Она ничего не ответила, только ее пальцы скользнули ему за ворот, и он почувствовал, как она расстегивает пуговицы его рубашки, и она сказала:
— Ты тоже. Я тебя тоже хочу поцеловать.
— Не надо, зайчонок.
— Нет, надо. Что ты, то и я.
— Нет. Так не бывает.
— Ну и пусть. И пусть. Пусть.
Потом был запах примятого вереска, и колкие изломы стеблей у нее под головой, и яркие солнечные блики на ее сомкнутых веках, и казалось, он на всю жизнь запомнит изгиб ее шеи, когда она лежала, запрокинув голову в вереск, и ее чуть-чуть шевелившиеся губы, и дрожание ресниц на веках, плотно сомкнутых, чтобы не видеть солнца и ничего не видеть, и мир для нее тогда был красный, оранжевый, золотисто-желтый от солнца, проникавшего сквозь сомкнутые веки, и такого же цвета было все — полнота, обладание, радость, — все такого же цвета, все в такой же яркой слепоте.

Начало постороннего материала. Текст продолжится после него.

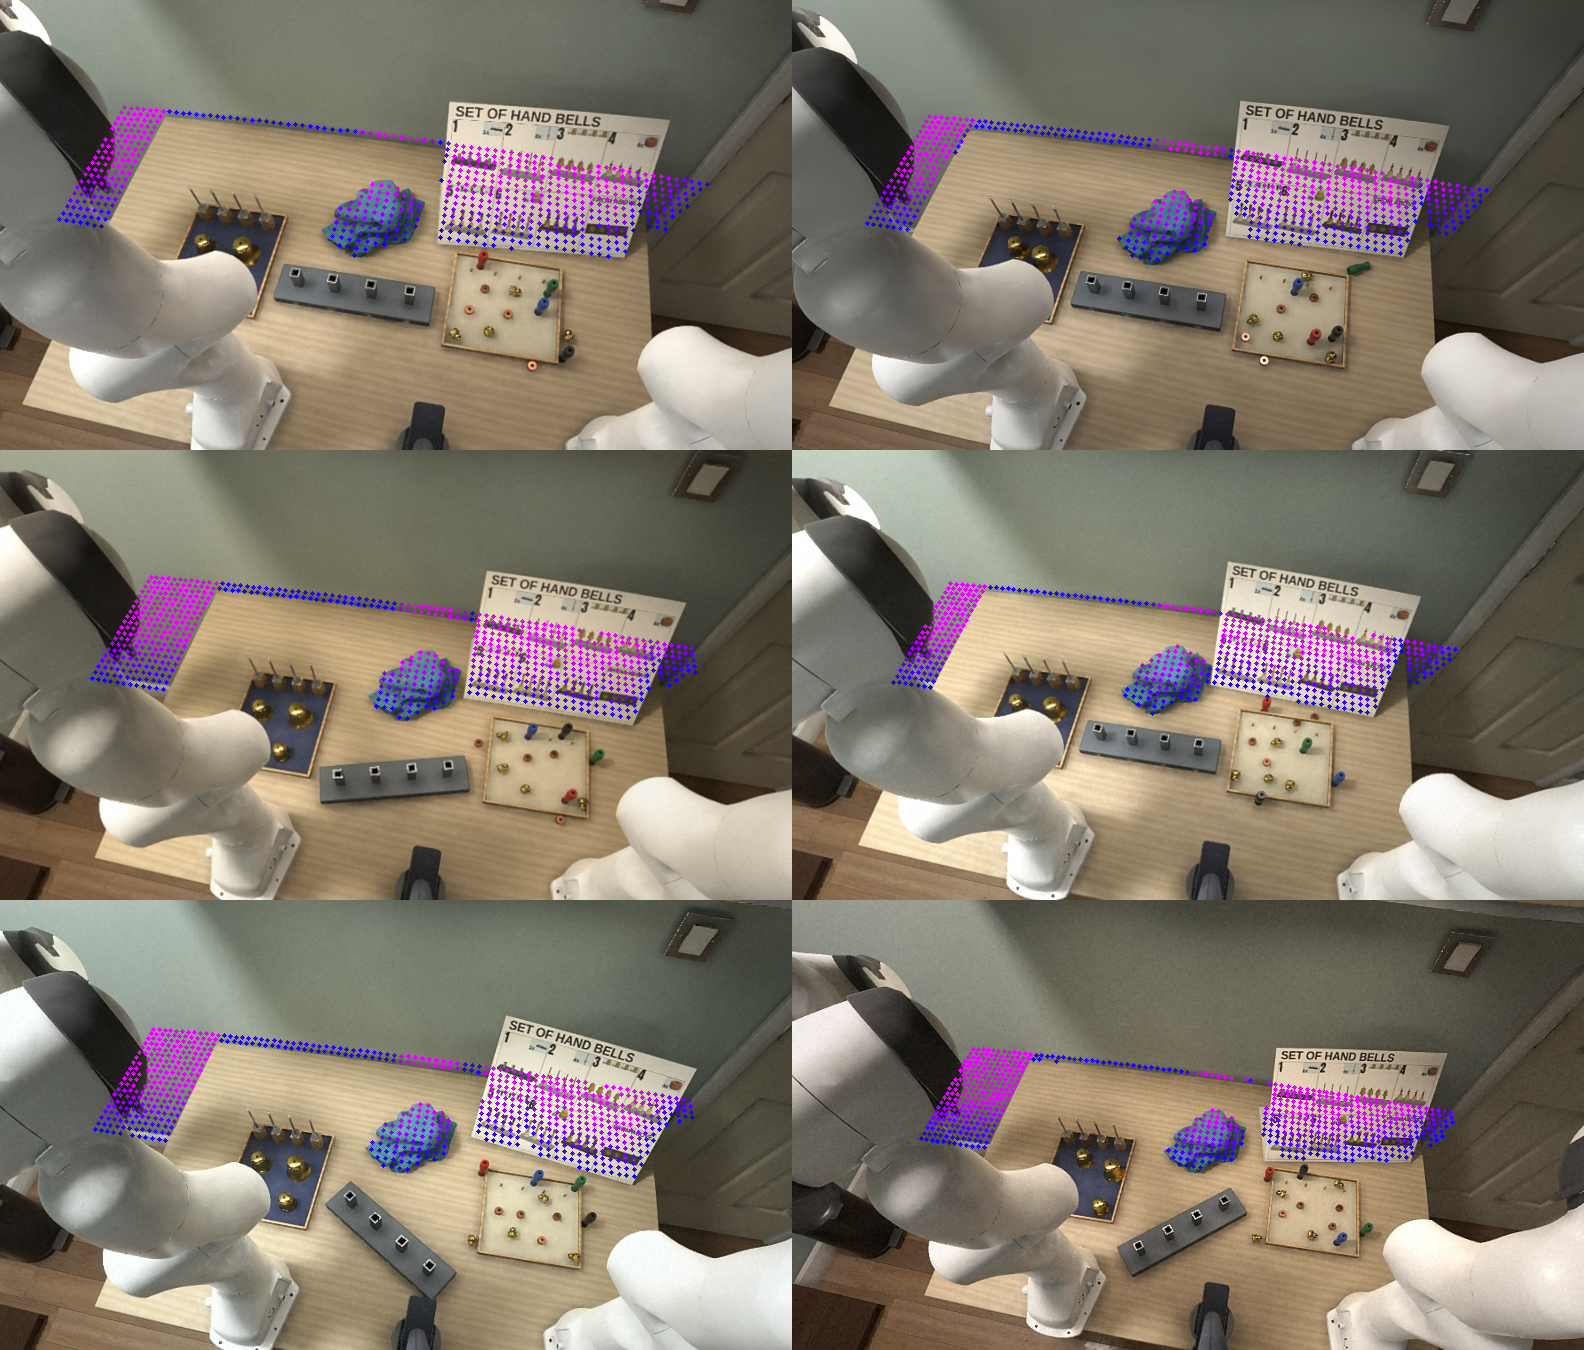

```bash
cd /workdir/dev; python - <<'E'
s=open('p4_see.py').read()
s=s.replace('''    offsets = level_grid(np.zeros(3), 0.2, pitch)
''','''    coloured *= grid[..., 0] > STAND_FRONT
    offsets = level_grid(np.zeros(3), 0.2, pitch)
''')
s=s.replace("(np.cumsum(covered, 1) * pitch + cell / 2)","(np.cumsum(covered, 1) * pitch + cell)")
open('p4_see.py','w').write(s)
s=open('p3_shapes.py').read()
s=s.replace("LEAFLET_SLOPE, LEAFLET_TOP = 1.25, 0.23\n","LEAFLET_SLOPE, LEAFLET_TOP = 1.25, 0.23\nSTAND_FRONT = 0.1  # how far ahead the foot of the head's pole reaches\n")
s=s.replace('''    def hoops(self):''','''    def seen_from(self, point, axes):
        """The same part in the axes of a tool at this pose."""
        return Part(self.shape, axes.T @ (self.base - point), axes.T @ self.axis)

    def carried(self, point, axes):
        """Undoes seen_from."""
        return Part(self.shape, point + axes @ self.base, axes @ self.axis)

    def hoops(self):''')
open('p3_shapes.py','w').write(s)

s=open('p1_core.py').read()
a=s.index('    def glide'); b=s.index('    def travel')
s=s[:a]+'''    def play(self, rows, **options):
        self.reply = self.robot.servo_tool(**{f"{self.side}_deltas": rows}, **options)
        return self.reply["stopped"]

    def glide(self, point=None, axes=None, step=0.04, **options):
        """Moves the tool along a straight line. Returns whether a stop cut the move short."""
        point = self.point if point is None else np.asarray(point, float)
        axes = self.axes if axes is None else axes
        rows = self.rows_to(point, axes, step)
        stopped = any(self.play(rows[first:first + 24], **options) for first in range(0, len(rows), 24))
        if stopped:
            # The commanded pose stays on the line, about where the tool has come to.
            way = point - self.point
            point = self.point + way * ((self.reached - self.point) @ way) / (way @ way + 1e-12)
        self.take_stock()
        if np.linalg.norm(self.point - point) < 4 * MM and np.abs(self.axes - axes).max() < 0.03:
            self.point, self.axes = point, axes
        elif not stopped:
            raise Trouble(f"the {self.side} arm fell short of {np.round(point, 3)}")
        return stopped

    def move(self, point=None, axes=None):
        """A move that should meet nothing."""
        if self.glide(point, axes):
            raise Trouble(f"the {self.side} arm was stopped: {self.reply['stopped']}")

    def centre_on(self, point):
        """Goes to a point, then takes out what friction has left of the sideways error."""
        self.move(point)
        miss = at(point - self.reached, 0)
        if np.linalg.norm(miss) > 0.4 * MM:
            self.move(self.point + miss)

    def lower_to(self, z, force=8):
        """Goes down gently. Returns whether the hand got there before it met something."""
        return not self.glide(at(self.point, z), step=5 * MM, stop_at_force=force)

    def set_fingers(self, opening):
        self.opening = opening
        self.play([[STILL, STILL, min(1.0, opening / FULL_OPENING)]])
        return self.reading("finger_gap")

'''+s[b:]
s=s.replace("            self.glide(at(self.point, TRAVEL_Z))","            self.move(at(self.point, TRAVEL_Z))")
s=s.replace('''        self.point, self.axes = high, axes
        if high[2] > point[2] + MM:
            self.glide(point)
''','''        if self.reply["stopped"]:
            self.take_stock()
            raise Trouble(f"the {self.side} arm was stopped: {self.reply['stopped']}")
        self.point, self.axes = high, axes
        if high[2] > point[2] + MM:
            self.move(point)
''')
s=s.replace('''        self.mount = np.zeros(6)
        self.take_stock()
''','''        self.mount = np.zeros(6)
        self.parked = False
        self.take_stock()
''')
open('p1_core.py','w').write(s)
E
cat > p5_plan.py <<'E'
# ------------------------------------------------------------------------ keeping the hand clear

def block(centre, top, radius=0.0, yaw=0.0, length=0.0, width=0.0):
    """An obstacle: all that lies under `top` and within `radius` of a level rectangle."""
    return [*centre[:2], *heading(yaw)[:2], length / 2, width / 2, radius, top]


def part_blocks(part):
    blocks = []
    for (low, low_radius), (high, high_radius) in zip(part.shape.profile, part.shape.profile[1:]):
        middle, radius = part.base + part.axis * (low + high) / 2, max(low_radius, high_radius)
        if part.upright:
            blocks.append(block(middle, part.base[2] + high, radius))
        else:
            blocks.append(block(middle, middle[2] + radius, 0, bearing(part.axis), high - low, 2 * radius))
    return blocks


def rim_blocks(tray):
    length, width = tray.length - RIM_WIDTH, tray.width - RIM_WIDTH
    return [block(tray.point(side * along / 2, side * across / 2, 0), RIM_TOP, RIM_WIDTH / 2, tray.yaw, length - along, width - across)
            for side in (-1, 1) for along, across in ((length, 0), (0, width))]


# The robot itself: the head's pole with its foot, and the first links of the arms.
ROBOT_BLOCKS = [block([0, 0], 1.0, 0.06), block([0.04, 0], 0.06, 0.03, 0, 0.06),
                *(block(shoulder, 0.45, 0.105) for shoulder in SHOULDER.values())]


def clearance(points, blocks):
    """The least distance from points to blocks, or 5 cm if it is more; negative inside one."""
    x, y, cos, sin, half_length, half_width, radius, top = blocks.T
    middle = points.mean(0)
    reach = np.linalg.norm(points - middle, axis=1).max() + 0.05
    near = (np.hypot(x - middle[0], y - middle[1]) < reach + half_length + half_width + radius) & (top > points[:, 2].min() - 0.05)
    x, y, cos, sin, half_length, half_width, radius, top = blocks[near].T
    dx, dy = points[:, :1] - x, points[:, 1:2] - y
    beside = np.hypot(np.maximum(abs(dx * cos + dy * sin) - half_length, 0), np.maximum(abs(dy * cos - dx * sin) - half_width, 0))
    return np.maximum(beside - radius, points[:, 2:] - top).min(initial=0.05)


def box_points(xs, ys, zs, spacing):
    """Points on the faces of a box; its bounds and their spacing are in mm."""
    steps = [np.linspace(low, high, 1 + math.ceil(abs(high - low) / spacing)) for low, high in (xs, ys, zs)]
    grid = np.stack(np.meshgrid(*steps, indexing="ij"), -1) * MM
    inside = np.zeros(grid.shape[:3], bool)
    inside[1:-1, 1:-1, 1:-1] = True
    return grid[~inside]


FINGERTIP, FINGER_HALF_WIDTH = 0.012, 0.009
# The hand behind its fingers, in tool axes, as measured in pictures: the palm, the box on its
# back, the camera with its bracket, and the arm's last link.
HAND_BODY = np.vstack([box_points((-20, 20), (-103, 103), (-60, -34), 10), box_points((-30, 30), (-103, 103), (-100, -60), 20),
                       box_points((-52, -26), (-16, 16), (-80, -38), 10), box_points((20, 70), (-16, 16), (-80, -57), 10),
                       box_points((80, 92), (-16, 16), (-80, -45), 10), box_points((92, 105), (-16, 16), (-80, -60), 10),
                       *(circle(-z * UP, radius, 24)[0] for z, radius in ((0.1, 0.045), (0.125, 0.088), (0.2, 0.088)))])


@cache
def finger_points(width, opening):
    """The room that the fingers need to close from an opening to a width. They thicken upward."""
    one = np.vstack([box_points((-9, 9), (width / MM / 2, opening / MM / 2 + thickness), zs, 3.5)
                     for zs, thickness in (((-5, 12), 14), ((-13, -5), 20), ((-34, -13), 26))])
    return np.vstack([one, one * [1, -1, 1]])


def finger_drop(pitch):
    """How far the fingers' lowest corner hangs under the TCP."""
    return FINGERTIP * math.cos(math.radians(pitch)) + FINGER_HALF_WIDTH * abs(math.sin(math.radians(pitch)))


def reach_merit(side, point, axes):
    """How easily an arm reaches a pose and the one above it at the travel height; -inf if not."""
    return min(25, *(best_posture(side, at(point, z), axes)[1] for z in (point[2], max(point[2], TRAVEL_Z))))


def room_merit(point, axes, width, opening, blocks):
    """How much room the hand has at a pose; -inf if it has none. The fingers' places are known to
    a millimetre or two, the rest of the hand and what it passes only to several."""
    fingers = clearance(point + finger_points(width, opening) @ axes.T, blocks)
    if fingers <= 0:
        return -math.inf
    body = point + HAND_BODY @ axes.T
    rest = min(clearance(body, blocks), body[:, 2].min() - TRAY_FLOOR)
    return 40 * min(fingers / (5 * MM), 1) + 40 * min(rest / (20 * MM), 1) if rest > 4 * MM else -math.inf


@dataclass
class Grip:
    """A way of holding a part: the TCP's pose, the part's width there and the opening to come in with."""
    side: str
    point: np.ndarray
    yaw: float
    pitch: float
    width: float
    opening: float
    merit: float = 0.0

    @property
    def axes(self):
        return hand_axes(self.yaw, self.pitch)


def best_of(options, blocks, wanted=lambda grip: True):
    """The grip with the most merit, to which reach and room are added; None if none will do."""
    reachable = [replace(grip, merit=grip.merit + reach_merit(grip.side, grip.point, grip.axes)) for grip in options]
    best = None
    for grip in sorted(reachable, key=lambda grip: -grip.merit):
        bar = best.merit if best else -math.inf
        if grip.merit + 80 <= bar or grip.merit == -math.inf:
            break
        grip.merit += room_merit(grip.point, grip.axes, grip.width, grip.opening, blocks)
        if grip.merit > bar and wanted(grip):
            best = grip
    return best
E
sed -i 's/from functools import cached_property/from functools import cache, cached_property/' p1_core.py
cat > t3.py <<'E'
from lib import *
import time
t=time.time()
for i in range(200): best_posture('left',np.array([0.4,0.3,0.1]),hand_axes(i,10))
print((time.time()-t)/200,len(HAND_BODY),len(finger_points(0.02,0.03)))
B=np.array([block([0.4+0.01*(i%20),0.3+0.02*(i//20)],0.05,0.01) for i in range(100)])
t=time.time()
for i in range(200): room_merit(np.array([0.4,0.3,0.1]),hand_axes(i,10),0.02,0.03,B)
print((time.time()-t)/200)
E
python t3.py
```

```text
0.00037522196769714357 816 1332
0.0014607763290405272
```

А для него был путь во мраке, который вел никуда, и только никуда, и опять никуда, и еще, и еще, и снова никуда, локти вдавлены в землю, и опять никуда, и беспредельно, безвыходно, вечно никуда, и уже больше нет сил, и снова никуда, и нестерпимо, и еще, и еще, и еще, и снова никуда, и вдруг в неожиданном, в жгучем, в последнем весь мрак разлетелся и время застыло, и только они двое существовали в неподвижном остановившемся времени, и земля под ними качнулась и поплыла.